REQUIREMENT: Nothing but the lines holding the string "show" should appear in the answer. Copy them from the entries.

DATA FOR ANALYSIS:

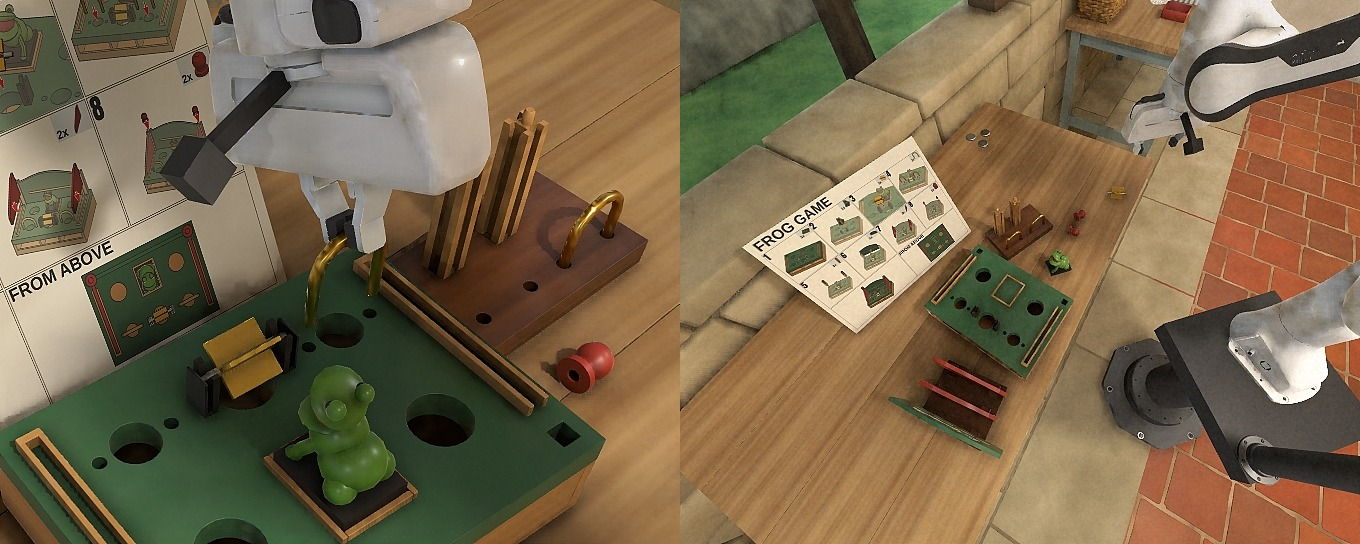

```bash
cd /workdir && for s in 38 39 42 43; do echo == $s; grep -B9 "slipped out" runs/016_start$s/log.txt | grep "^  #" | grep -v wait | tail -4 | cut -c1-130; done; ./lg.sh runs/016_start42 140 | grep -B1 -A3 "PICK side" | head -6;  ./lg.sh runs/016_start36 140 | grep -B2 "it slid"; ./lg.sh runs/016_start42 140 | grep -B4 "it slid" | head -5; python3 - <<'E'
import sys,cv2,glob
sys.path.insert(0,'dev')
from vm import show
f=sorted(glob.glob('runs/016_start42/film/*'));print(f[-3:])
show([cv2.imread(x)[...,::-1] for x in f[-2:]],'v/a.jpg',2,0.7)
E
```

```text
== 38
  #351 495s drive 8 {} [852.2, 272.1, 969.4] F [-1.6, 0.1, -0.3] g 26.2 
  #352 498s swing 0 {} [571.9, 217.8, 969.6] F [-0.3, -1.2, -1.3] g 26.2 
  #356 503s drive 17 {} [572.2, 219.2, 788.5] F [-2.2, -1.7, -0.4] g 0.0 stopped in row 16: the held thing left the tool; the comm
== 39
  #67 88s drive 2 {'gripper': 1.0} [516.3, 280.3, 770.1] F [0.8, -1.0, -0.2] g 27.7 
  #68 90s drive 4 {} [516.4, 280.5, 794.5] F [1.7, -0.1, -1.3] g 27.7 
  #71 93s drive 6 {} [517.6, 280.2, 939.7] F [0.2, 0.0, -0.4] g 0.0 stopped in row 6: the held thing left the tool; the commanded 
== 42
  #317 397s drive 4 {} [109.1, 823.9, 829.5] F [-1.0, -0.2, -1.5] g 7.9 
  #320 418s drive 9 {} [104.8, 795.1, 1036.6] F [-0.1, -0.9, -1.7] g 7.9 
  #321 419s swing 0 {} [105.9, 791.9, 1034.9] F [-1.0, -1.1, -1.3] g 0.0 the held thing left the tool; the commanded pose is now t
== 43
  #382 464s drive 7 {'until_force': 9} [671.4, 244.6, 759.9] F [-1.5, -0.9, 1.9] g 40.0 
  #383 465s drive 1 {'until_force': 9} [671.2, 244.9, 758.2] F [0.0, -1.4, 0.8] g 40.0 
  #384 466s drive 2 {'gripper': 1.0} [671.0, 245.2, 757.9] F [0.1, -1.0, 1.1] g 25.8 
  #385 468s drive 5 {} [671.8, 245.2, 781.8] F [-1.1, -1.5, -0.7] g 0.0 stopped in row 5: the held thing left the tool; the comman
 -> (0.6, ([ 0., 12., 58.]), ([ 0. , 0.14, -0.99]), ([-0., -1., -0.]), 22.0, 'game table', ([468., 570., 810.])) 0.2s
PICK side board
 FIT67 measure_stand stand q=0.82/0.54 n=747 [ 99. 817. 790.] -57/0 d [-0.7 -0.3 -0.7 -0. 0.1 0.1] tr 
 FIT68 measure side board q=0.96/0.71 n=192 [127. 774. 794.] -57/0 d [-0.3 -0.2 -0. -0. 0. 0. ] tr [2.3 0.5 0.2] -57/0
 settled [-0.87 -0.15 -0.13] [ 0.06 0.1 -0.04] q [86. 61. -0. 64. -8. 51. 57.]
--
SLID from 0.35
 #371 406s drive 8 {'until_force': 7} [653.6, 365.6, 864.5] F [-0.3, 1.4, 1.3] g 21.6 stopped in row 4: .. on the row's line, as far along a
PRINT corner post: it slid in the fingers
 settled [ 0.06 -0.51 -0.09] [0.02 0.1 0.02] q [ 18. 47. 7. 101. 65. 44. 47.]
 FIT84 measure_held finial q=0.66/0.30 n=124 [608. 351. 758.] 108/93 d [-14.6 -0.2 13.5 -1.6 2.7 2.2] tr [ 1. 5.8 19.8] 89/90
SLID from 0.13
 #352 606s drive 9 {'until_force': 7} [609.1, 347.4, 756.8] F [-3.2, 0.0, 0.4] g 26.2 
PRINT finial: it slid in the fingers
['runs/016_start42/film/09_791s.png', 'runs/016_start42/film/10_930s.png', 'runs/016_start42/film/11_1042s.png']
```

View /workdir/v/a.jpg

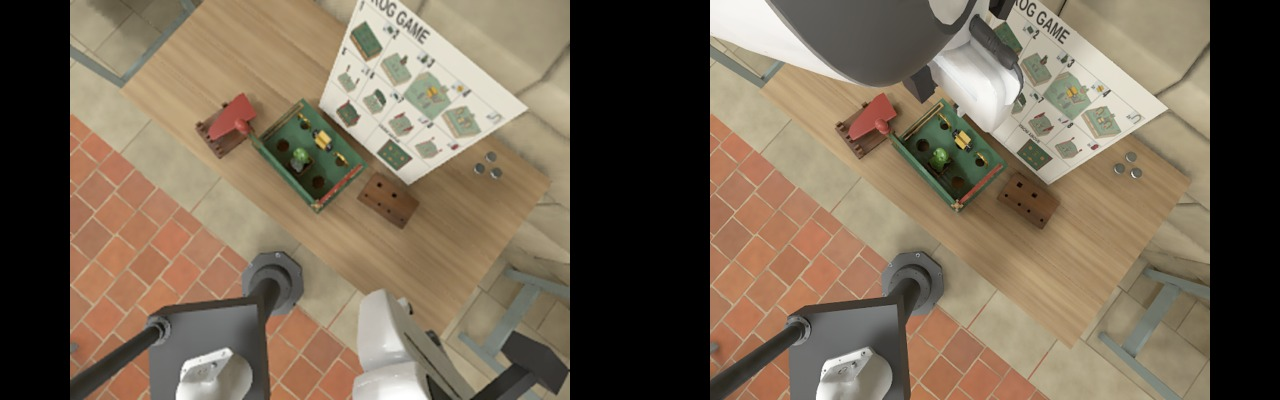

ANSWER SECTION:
from vm import show
show([cv2.imread(x)[...,::-1] for x in f[-2:]],'v/a.jpg',2,0.7)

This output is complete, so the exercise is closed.